Pleophylla pseudopilosa

Scientific classification
- Kingdom: Animalia
- Phylum: Arthropoda
- Class: Insecta
- Order: Coleoptera
- Suborder: Polyphaga
- Infraorder: Scarabaeiformia
- Family: Scarabaeidae
- Genus: Pleophylla
- Species: P. pseudopilosa
- Binomial name: Pleophylla pseudopilosa Ahrens, Beckett, Eberle & Fabrizi, 2017

= Pleophylla pseudopilosa =

- Genus: Pleophylla
- Species: pseudopilosa
- Authority: Ahrens, Beckett, Eberle & Fabrizi, 2017

Species of beetle

Pleophylla pseudopilosa is a species of beetle of the family Scarabaeidae.
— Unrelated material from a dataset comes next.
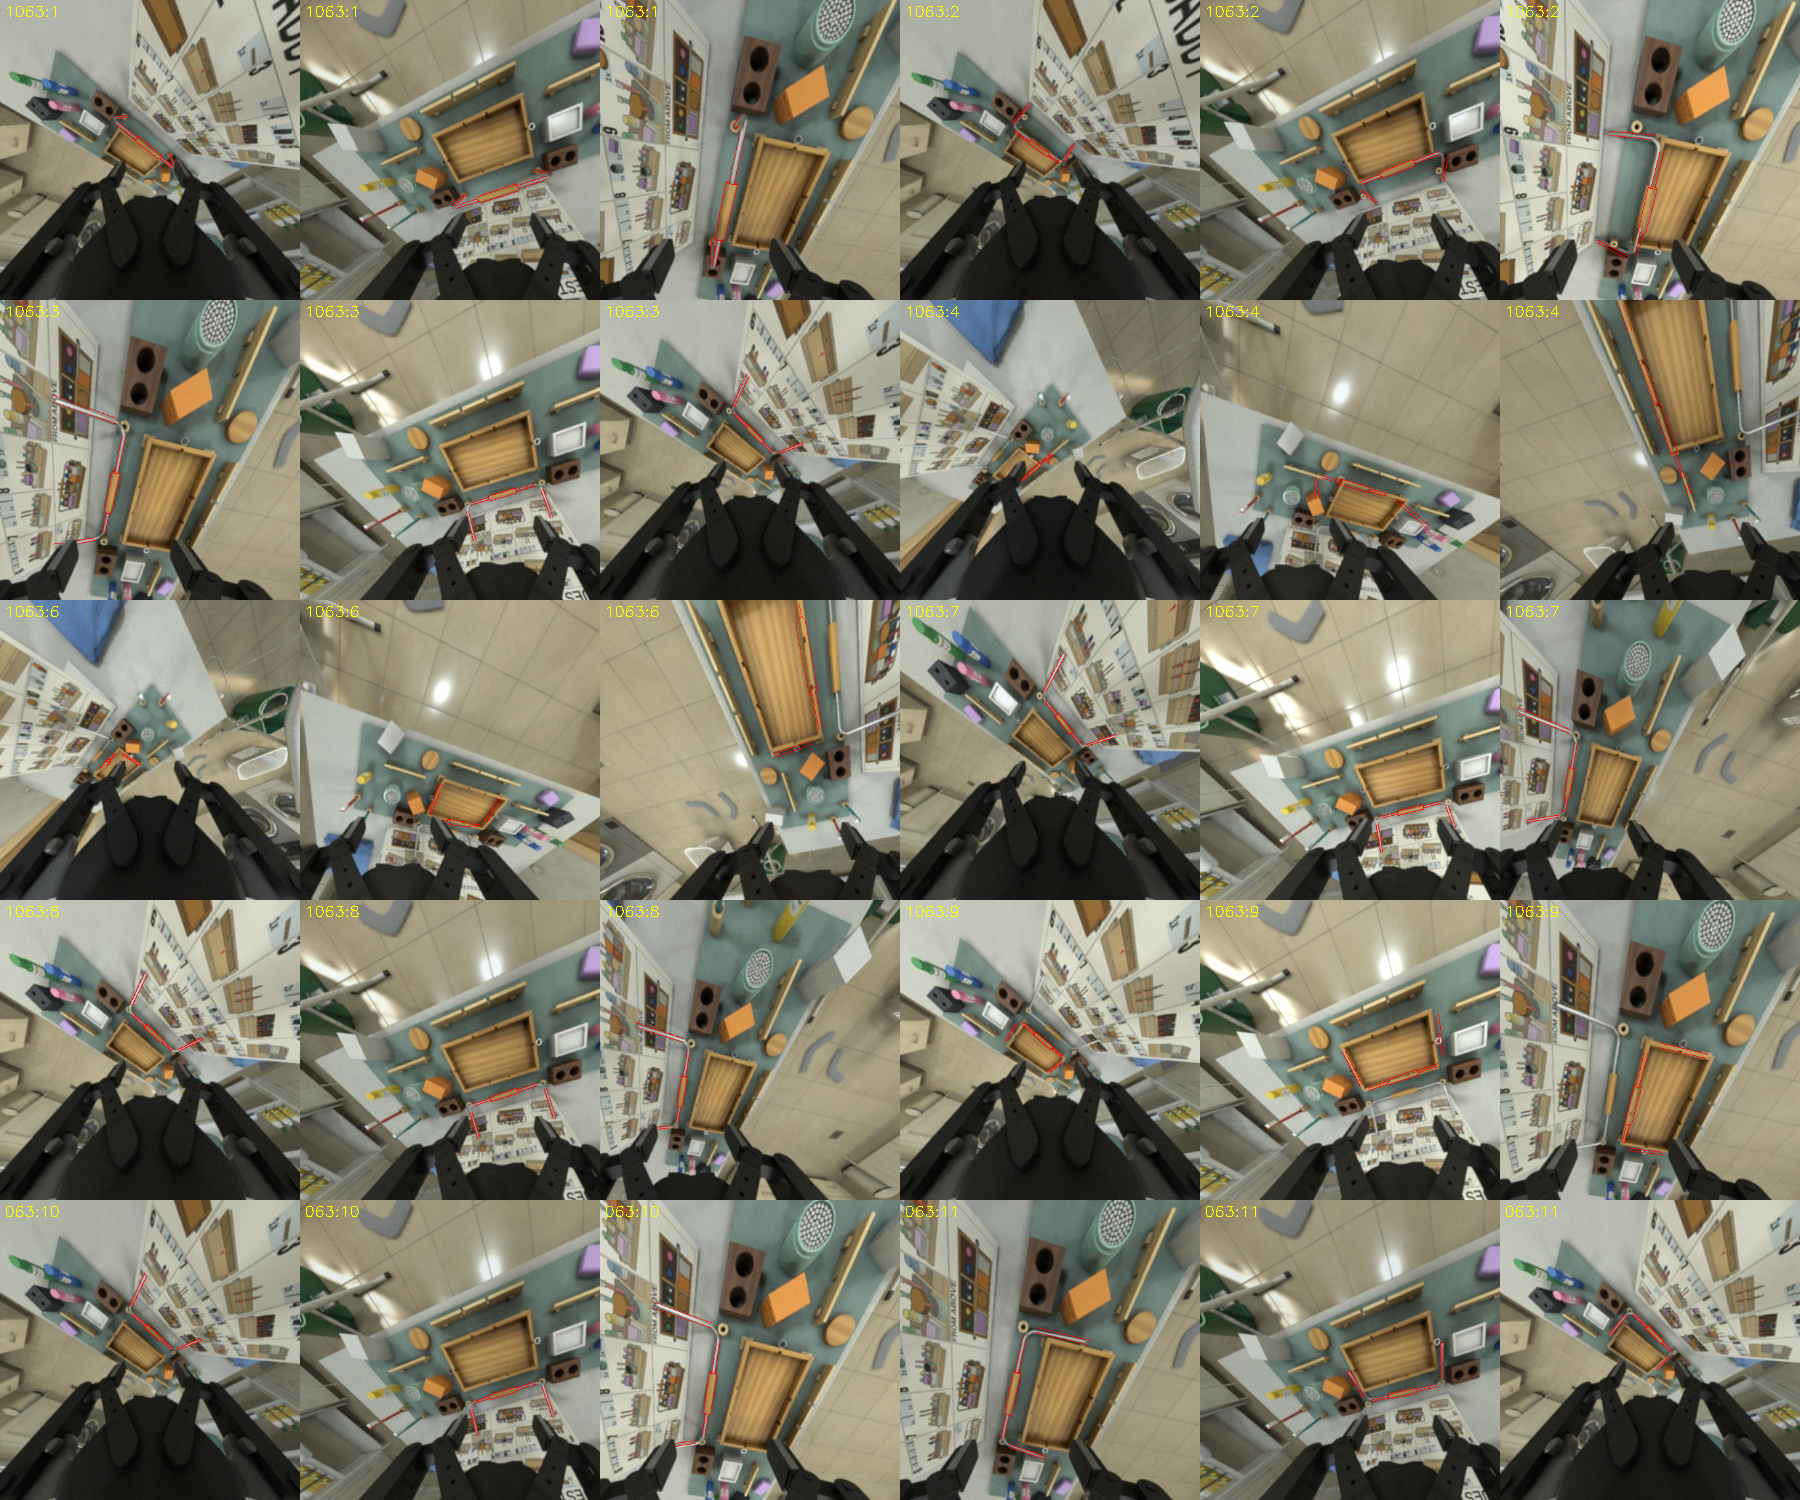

It is found in South Africa (Limpopo).

==Description==
Adults reach a length of about 6.8–8.5 mm. The colour ranges from reddish brown with dark spots to entirely yellowish brown without spots. The pronotum is unicoloured and has dense and thick erect setae. The elytra have dark spots and dense, erect dorsal pilosity.

==Etymology==
The species name is derived from Greek pseudo (meaning false) and the species name pilosa and refers to the similarity to Pleophylla pilosa.